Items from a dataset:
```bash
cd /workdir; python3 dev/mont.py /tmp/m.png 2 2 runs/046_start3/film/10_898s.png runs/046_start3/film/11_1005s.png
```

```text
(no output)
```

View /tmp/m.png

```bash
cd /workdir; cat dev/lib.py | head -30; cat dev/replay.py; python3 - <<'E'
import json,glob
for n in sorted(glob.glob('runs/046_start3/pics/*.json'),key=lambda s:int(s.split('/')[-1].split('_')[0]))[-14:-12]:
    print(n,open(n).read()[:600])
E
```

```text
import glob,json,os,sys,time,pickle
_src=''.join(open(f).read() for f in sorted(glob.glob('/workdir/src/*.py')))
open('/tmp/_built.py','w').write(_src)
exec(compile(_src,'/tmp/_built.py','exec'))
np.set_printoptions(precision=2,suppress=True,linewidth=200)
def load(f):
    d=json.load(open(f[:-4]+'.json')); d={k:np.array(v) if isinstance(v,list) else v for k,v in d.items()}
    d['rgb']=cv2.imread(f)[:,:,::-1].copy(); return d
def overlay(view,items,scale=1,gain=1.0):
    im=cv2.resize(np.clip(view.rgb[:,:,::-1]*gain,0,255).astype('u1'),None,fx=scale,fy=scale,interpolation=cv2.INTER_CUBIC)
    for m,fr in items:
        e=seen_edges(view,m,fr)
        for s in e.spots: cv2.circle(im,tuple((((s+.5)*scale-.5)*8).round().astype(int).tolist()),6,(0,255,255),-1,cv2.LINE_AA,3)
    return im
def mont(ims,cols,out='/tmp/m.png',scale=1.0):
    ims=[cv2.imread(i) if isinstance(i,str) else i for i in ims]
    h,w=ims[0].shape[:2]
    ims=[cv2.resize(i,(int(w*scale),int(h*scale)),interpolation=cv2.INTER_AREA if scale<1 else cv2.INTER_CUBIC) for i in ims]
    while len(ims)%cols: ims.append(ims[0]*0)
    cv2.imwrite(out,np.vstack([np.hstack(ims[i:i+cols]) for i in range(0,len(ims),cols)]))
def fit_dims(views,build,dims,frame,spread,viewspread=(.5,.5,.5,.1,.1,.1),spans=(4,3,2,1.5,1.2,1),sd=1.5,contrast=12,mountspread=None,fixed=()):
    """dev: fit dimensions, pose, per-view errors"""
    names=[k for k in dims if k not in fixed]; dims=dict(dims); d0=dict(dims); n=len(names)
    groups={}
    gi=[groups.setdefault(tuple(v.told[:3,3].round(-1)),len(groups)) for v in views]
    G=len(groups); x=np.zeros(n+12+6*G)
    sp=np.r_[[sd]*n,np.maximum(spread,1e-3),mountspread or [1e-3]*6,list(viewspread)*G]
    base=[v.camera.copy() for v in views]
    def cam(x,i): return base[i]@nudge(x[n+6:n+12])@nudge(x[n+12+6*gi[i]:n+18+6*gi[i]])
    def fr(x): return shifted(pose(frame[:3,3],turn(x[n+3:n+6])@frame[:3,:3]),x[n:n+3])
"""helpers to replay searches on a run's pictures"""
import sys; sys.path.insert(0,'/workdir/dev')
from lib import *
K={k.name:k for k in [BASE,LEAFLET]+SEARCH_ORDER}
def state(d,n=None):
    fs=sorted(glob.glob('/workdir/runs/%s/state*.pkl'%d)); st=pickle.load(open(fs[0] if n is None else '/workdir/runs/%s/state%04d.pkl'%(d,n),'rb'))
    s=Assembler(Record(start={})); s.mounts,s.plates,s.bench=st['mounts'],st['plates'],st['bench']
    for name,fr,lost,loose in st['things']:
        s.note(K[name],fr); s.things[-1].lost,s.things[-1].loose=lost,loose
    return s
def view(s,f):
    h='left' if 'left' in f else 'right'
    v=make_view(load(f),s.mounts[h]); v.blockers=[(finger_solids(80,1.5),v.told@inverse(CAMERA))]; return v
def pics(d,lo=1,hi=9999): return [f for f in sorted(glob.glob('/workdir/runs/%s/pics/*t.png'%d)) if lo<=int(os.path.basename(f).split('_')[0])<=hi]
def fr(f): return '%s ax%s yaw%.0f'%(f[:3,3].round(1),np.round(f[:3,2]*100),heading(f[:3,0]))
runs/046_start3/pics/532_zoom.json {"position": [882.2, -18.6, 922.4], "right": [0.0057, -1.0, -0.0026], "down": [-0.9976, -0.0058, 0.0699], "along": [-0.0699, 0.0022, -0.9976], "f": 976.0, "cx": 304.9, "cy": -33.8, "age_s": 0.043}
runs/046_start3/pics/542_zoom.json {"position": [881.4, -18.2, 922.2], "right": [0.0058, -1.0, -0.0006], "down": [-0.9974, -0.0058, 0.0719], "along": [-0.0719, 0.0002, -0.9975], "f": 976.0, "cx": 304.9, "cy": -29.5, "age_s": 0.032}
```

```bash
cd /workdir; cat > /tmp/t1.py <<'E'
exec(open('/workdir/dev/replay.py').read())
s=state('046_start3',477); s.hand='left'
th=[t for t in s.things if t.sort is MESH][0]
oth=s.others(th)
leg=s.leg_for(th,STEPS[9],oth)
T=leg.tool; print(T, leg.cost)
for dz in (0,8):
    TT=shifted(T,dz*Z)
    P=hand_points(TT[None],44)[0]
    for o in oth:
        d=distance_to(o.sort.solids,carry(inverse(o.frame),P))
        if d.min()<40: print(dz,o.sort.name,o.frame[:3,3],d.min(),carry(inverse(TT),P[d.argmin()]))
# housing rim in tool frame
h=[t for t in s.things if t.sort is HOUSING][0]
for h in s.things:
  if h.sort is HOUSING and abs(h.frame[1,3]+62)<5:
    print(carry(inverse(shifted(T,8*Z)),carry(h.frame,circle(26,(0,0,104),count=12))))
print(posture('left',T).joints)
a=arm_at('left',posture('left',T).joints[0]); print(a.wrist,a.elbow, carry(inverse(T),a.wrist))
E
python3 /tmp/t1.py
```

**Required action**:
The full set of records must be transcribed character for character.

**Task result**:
```bash
cd /workdir; python3 dev/mont.py /tmp/m.png 2 2 runs/046_start3/film/10_898s.png runs/046_start3/film/11_1005s.png
```

```text
(no output)
```

View /tmp/m.png

```bash
cd /workdir; cat dev/lib.py | head -30; cat dev/replay.py; python3 - <<'E'
import json,glob
for n in sorted(glob.glob('runs/046_start3/pics/*.json'),key=lambda s:int(s.split('/')[-1].split('_')[0]))[-14:-12]:
    print(n,open(n).read()[:600])
E
```

```text
import glob,json,os,sys,time,pickle
_src=''.join(open(f).read() for f in sorted(glob.glob('/workdir/src/*.py')))
open('/tmp/_built.py','w').write(_src)
exec(compile(_src,'/tmp/_built.py','exec'))
np.set_printoptions(precision=2,suppress=True,linewidth=200)
def load(f):
    d=json.load(open(f[:-4]+'.json')); d={k:np.array(v) if isinstance(v,list) else v for k,v in d.items()}
    d['rgb']=cv2.imread(f)[:,:,::-1].copy(); return d
def overlay(view,items,scale=1,gain=1.0):
    im=cv2.resize(np.clip(view.rgb[:,:,::-1]*gain,0,255).astype('u1'),None,fx=scale,fy=scale,interpolation=cv2.INTER_CUBIC)
    for m,fr in items:
        e=seen_edges(view,m,fr)
        for s in e.spots: cv2.circle(im,tuple((((s+.5)*scale-.5)*8).round().astype(int).tolist()),6,(0,255,255),-1,cv2.LINE_AA,3)
    return im
def mont(ims,cols,out='/tmp/m.png',scale=1.0):
    ims=[cv2.imread(i) if isinstance(i,str) else i for i in ims]
    h,w=ims[0].shape[:2]
    ims=[cv2.resize(i,(int(w*scale),int(h*scale)),interpolation=cv2.INTER_AREA if scale<1 else cv2.INTER_CUBIC) for i in ims]
    while len(ims)%cols: ims.append(ims[0]*0)
    cv2.imwrite(out,np.vstack([np.hstack(ims[i:i+cols]) for i in range(0,len(ims),cols)]))
def fit_dims(views,build,dims,frame,spread,viewspread=(.5,.5,.5,.1,.1,.1),spans=(4,3,2,1.5,1.2,1),sd=1.5,contrast=12,mountspread=None,fixed=()):
    """dev: fit dimensions, pose, per-view errors"""
    names=[k for k in dims if k not in fixed]; dims=dict(dims); d0=dict(dims); n=len(names)
    groups={}
    gi=[groups.setdefault(tuple(v.told[:3,3].round(-1)),len(groups)) for v in views]
    G=len(groups); x=np.zeros(n+12+6*G)
    sp=np.r_[[sd]*n,np.maximum(spread,1e-3),mountspread or [1e-3]*6,list(viewspread)*G]
    base=[v.camera.copy() for v in views]
    def cam(x,i): return base[i]@nudge(x[n+6:n+12])@nudge(x[n+12+6*gi[i]:n+18+6*gi[i]])
    def fr(x): return shifted(pose(frame[:3,3],turn(x[n+3:n+6])@frame[:3,:3]),x[n:n+3])
"""helpers to replay searches on a run's pictures"""
import sys; sys.path.insert(0,'/workdir/dev')
from lib import *
K={k.name:k for k in [BASE,LEAFLET]+SEARCH_ORDER}
def state(d,n=None):
    fs=sorted(glob.glob('/workdir/runs/%s/state*.pkl'%d)); st=pickle.load(open(fs[0] if n is None else '/workdir/runs/%s/state%04d.pkl'%(d,n),'rb'))
    s=Assembler(Record(start={})); s.mounts,s.plates,s.bench=st['mounts'],st['plates'],st['bench']
    for name,fr,lost,loose in st['things']:
        s.note(K[name],fr); s.things[-1].lost,s.things[-1].loose=lost,loose
    return s
def view(s,f):
    h='left' if 'left' in f else 'right'
    v=make_view(load(f),s.mounts[h]); v.blockers=[(finger_solids(80,1.5),v.told@inverse(CAMERA))]; return v
def pics(d,lo=1,hi=9999): return [f for f in sorted(glob.glob('/workdir/runs/%s/pics/*t.png'%d)) if lo<=int(os.path.basename(f).split('_')[0])<=hi]
def fr(f): return '%s ax%s yaw%.0f'%(f[:3,3].round(1),np.round(f[:3,2]*100),heading(f[:3,0]))
runs/046_start3/pics/532_zoom.json {"position": [882.2, -18.6, 922.4], "right": [0.0057, -1.0, -0.0026], "down": [-0.9976, -0.0058, 0.0699], "along": [-0.0699, 0.0022, -0.9976], "f": 976.0, "cx": 304.9, "cy": -33.8, "age_s": 0.043}
runs/046_start3/pics/542_zoom.json {"position": [881.4, -18.2, 922.2], "right": [0.0058, -1.0, -0.0006], "down": [-0.9974, -0.0058, 0.0719], "along": [-0.0719, 0.0002, -0.9975], "f": 976.0, "cx": 304.9, "cy": -29.5, "age_s": 0.032}
```

```bash
cd /workdir; cat > /tmp/t1.py <<'E'
exec(open('/workdir/dev/replay.py').read())
s=state('046_start3',477); s.hand='left'
th=[t for t in s.things if t.sort is MESH][0]
oth=s.others(th)
leg=s.leg_for(th,STEPS[9],oth)
T=leg.tool; print(T, leg.cost)
for dz in (0,8):
    TT=shifted(T,dz*Z)
    P=hand_points(TT[None],44)[0]
    for o in oth:
        d=distance_to(o.sort.solids,carry(inverse(o.frame),P))
        if d.min()<40: print(dz,o.sort.name,o.frame[:3,3],d.min(),carry(inverse(TT),P[d.argmin()]))
# housing rim in tool frame
h=[t for t in s.things if t.sort is HOUSING][0]
for h in s.things:
  if h.sort is HOUSING and abs(h.frame[1,3]+62)<5:
    print(carry(inverse(shifted(T,8*Z)),carry(h.frame,circle(26,(0,0,104),count=12))))
print(posture('left',T).joints)
a=arm_at('left',posture('left',T).joints[0]); print(a.wrist,a.elbow, carry(inverse(T),a.wrist))
E
python3 /tmp/t1.py
```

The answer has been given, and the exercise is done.